La France est-elle en train de faire une dépression ?


Face aux mauvais chiffres du chômage et aux tristes perspectives pour la croissance, François Hollande était contraint d'annoncer une année 2013 difficile pour la France vendredi matin sur Europe 1. Entre une économie paralysée, une identité en crise et des exilés toujours plus nombreux, la France semble être tombée en dépression.

Dans son interview accordée à Europe 1 ce matin, François Hollande a déclaré que l’année 2013 allait être difficile pour les Français et qu’il allait falloir s’accrocher. Ces propos sont-ils le reflet d’une France en dépression ?

Dimitri Casali : Tout à fait, et les paroles de François Hollande lors de son voyage en Algérie témoignent parfaitement des origines de cette dépression française. Depuis maintenant trop longtemps, la France a une lecture culpabilisante de son histoire et elle distille cela dans ses manuels d’histoire qui empoisonnent les consciences de nos enfants. Nous leur apprenons qu’aux 17ème et 18ème siècles, ils ont été des méchants esclavagistes, puis des méchants colonialistes au 19ème et enfin de méchants collaborationnistes au XXème sièclePas étonnant après cela que les chiffres PISA révèlent que 71% des jeunes Français aient peur de l’avenir et que seulement 17% croient en l’avenir de leur pays quand les jeunes anglo-saxons croient aux leurs à hauteur de 75%. Cette comparaison démontre bien qu’il s’agit là d’un mal culturel qui nous fait perdre des marchés et des positions économiques partout dans le monde. Pour citer un exemple simple, il y quelques années je proposais un jeu stratégie basé sur l’empire napoléonien aux entreprises françaises qui l’ont toutes refusé en prétextant qu’il s’agissait d’un horrible dictateur. J’ai fini par être employé par des Anglais pour aider au développement de Napoleon Total War qui s’est vendu à des millions d’exemplaires dans le monde et qui é créé plusieurs dizaines d’emplois. Au lieu d’avoir honte, nous devrions nous servir du soft power à la franaçise et de notre exception culturelle qui est une réalité pour avancer. Nous sommes le pays le plus pessimiste du monde alors que les Chinois se font construire des Versailles miniatures et qu’aucun endroit au monde n’est plus visité que la France
David Gourion : La métaphore d'un François Hollande psychiatre au chevet d'une France malade est pertinente. Pour devenir un bon psychiatre, il faut apprendre à savoir bien faire trois choses : savoir établir le bon diagnostic, savoir choisir le bon traitement, et le plus important, savoir comment faire que le patient accepte réellement de prendre son traitement. Et pour faire en sorte que le patient (ici donc la France) prenne le traitement sans trop rechigner, il faut gagner sa confiance et son respect. Bien évidemment, aucun malade n'accepte de se soumettre à une cure drastique sans être convaincu de la légitimité, de l'autorité professionnelle et du savoir faire de son médecin ! En outre, l'Art d'un Président-Médecin résidera dans sa capacité à réduire au maximum les effets secondaires de son traitement, ou du moins à faire preuve de suffisamment de pédagogie pour rassurer un patient légitimement inquiet.    
Ici, le Président-Médecin nous prévient: la cure sera très lourde, on va souffrir, il faudra tenir.
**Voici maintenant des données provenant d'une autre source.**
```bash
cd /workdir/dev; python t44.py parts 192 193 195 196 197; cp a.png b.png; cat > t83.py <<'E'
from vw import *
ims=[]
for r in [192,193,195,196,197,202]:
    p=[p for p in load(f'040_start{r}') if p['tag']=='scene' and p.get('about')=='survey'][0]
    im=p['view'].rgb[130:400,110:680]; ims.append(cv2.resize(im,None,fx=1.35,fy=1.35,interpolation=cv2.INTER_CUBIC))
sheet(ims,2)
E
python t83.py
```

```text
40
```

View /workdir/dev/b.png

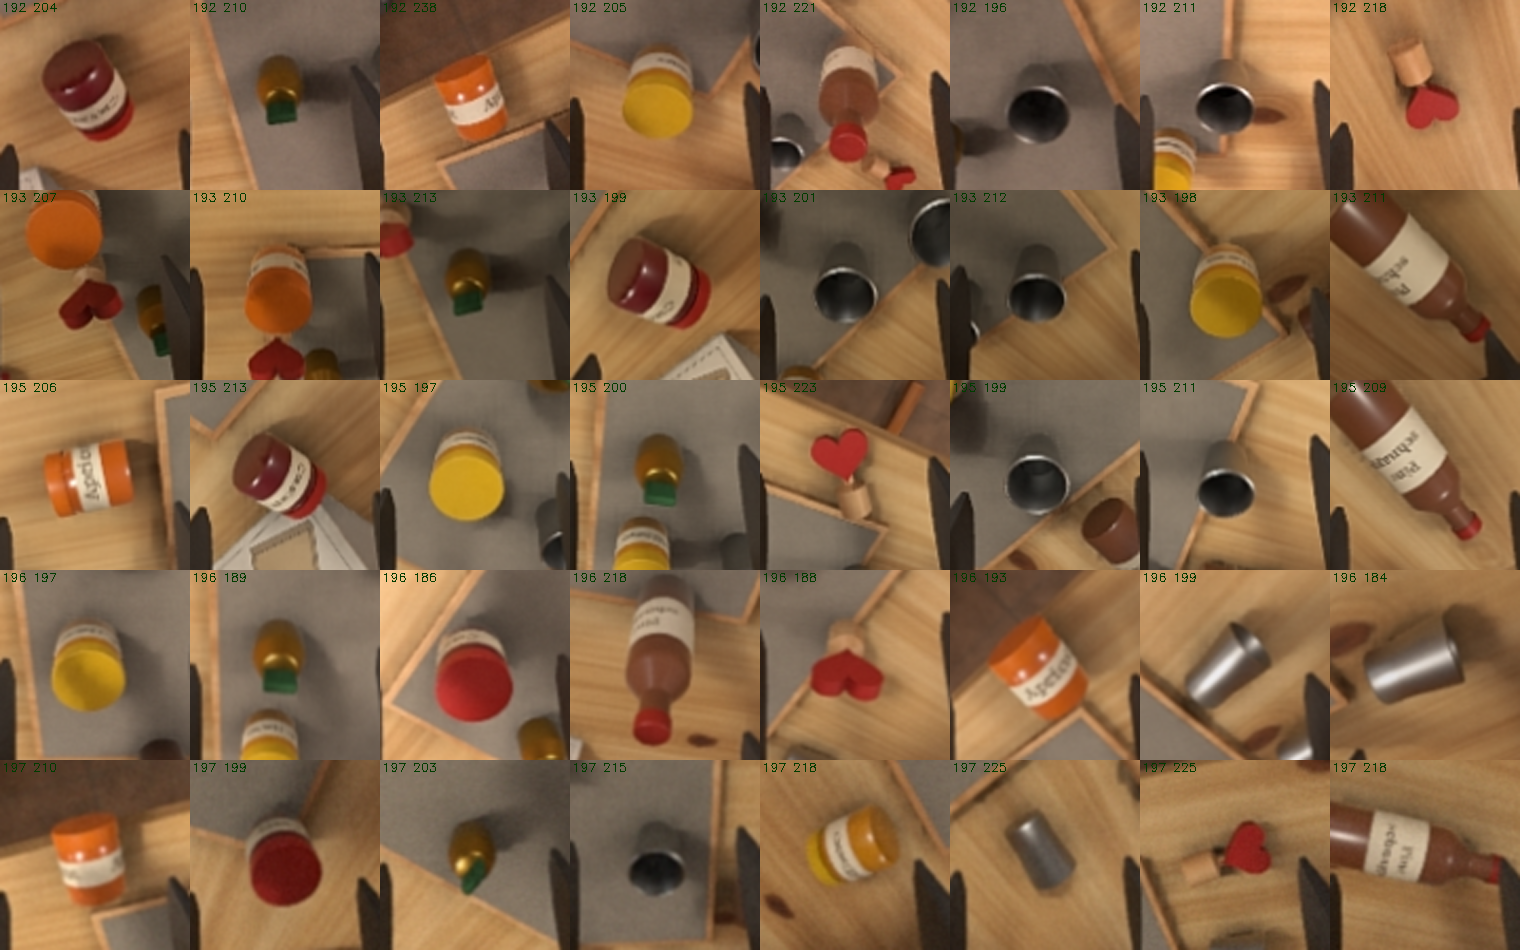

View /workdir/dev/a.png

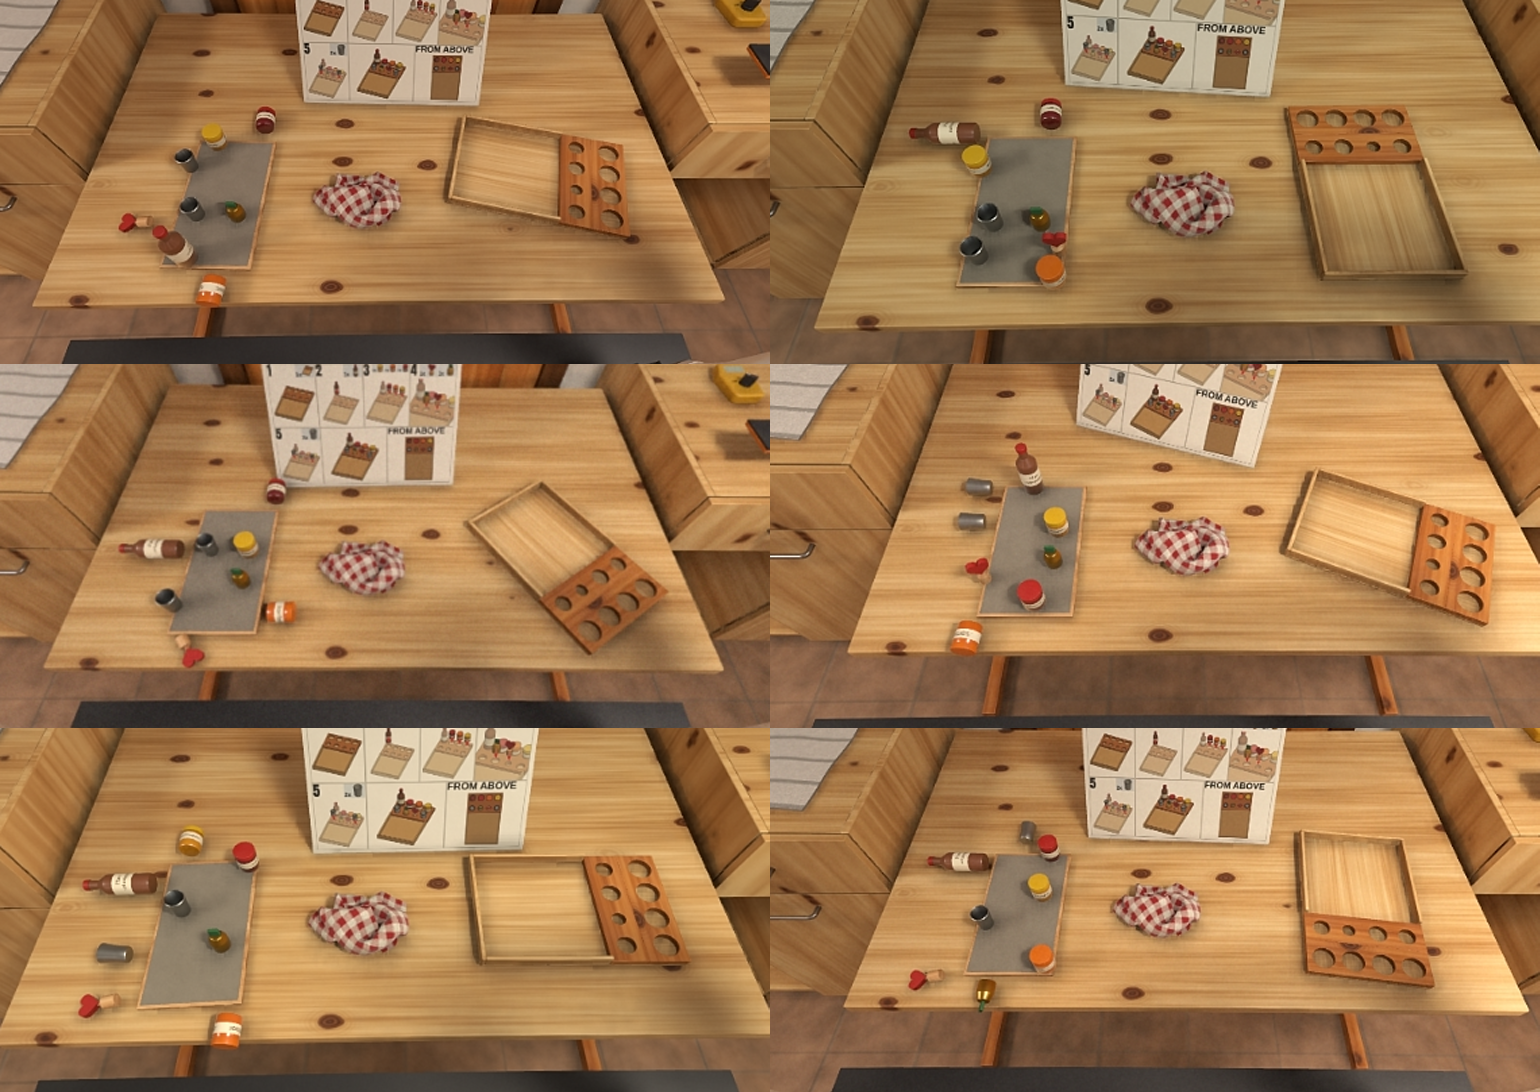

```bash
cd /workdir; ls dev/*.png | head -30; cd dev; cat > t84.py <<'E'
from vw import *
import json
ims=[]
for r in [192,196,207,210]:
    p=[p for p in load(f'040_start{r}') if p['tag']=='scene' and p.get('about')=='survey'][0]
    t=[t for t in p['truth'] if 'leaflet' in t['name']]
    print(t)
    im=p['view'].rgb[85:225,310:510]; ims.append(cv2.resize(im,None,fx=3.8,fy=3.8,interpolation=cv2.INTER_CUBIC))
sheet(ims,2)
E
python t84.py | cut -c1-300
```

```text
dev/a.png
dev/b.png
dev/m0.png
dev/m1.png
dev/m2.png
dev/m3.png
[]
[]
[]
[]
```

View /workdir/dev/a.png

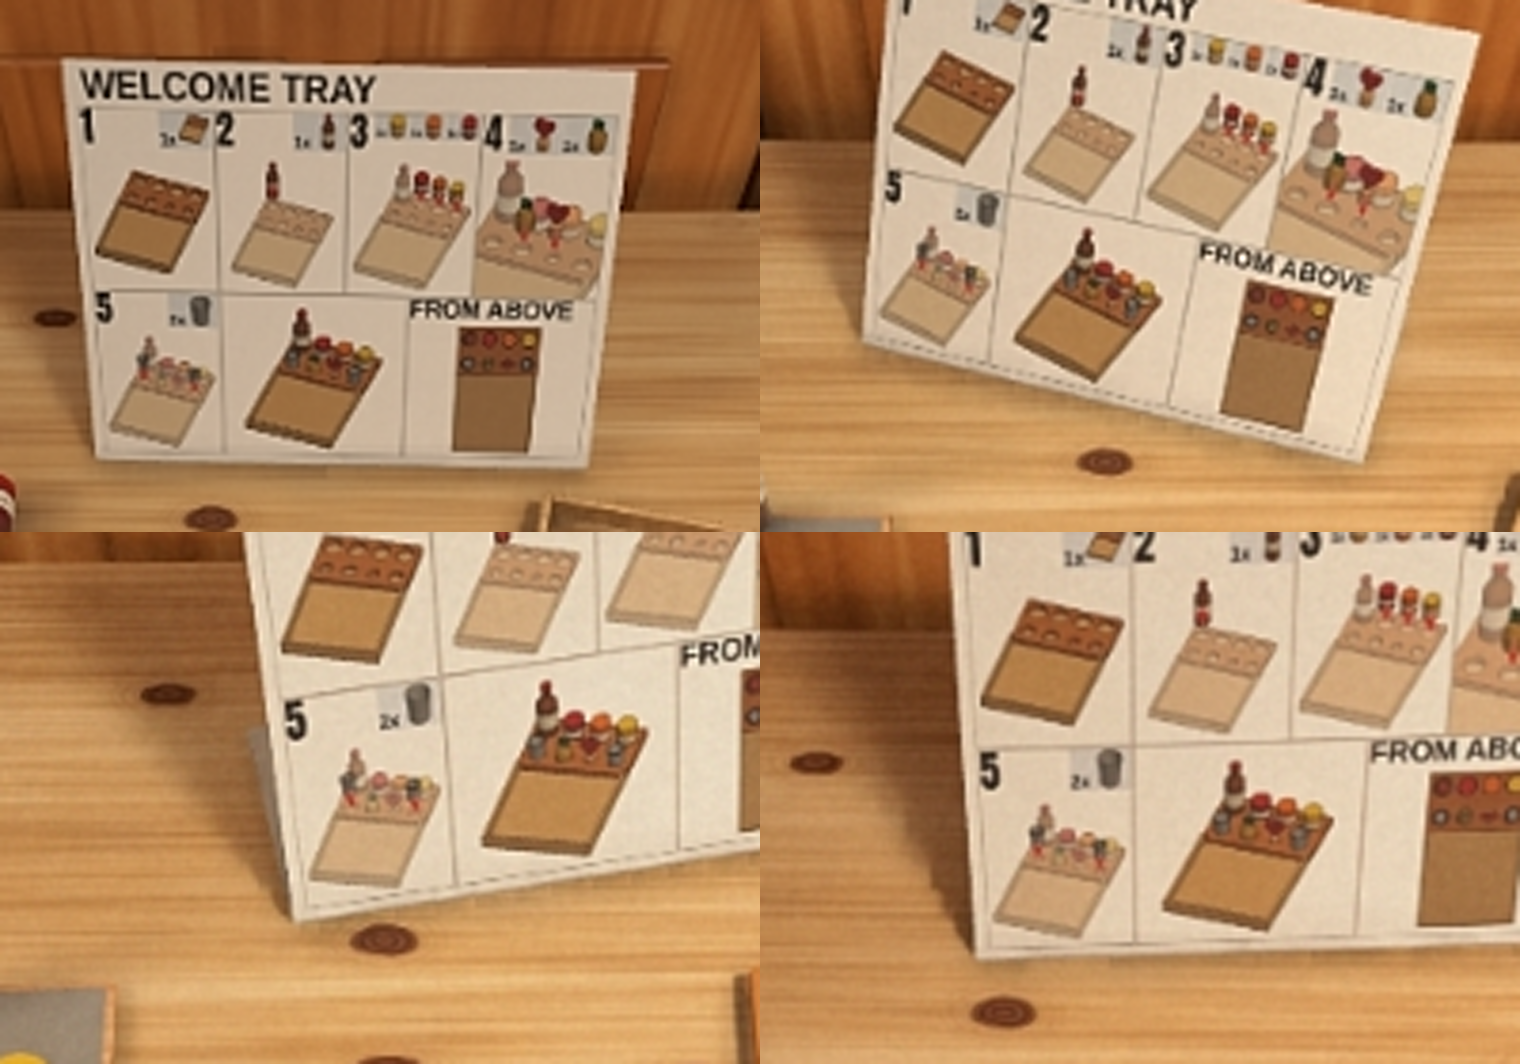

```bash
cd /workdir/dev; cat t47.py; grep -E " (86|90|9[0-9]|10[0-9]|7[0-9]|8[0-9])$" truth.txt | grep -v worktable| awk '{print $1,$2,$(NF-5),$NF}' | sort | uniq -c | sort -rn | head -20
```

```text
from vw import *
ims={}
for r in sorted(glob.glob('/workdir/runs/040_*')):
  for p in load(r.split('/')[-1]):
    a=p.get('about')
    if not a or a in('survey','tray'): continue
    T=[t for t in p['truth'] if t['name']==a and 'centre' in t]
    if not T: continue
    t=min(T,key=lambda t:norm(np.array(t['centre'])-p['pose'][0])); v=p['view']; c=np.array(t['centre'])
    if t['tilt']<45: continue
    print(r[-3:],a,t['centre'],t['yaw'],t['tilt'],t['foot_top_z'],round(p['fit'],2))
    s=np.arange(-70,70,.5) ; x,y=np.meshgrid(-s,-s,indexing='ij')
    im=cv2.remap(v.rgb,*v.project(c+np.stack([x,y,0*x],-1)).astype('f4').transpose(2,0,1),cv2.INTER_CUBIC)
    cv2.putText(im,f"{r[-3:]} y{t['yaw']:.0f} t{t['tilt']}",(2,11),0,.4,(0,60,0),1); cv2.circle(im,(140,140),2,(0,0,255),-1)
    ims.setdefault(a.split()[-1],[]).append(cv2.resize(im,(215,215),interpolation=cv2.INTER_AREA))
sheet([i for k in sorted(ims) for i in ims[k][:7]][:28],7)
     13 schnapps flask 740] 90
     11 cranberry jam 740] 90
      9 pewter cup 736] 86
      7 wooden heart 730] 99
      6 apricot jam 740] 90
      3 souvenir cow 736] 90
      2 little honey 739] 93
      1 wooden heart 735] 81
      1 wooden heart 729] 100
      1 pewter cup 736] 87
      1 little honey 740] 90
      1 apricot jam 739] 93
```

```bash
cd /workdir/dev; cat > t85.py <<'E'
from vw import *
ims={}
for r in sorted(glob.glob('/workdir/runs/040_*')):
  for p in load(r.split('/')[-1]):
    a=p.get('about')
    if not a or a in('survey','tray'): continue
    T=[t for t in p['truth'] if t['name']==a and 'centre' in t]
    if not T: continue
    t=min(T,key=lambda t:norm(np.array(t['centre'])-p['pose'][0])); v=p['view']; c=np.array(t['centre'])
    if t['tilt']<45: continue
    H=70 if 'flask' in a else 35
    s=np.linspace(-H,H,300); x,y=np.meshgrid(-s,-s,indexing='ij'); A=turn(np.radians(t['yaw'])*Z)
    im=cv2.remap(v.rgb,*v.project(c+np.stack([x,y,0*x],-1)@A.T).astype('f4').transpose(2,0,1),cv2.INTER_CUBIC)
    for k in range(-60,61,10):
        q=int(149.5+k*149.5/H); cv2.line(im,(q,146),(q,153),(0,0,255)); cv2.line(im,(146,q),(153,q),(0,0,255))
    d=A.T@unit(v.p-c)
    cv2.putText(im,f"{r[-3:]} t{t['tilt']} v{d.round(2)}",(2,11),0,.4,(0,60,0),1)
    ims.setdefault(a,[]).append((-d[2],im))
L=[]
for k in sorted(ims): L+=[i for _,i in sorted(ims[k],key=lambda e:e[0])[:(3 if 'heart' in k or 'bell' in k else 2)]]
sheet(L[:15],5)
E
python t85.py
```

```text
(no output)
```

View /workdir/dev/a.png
Cela s'approche de la rhétorique d'un Churchill en temps de guerre: "du sang, des larmes...". Sauf que la France n'est pas en guerre. Sauf que les Français ne sont pas les anglais. Et sauf qu'Hollande n'est pas Churchill.
Hugh Schofield : La dépression française n’est pas un phénomène nouveau. Je me souviens qu’il y a quinze ans lorsque je suis arrivé en France, le premier sujet que Londres m’a demandé de traiter était « la morosité française ». Il me semble donc que c’est quelque chose qui est ancré dans l’âme des Français depuis la fin des années 70 et même si une partie du peuple a cru que les choses pouvaient s’améliorer avec la prise de pouvoir de la gauche de François Mitterrand, la dépression est vite revenue dans l’esprit commun. Et malheureusement, si rien ne change, je ne crois pas que cela puisse aller en s’améliorant vu les nouveaux bad vers lesquels va la France.
Il me semble que le motif principal de ce mal être des Français est plus généralement celui qui explique une partie de la dépression de l’Occident. En effet, des générations entières de petits occidentaux ont été éduquées comme s’ils étaient les maitres du monde la différence entre ce qu’il y a dans les livres d’Histoire et la réalité est parfois difficile à accepter. La roue tourne et le monde tourne. Les Français plus encore que les autres ont été élevés dans cette logique à cause de l'histoire de la France et de tout ce que le pays a inventé, la Révolution, les Droits de l’Homme et cela rend douloureux l’idée que les autres pays ne suivent pas son évolution ni ne s’en inspirent. C’est la fin d’un idéal et d’un projet pour le monde.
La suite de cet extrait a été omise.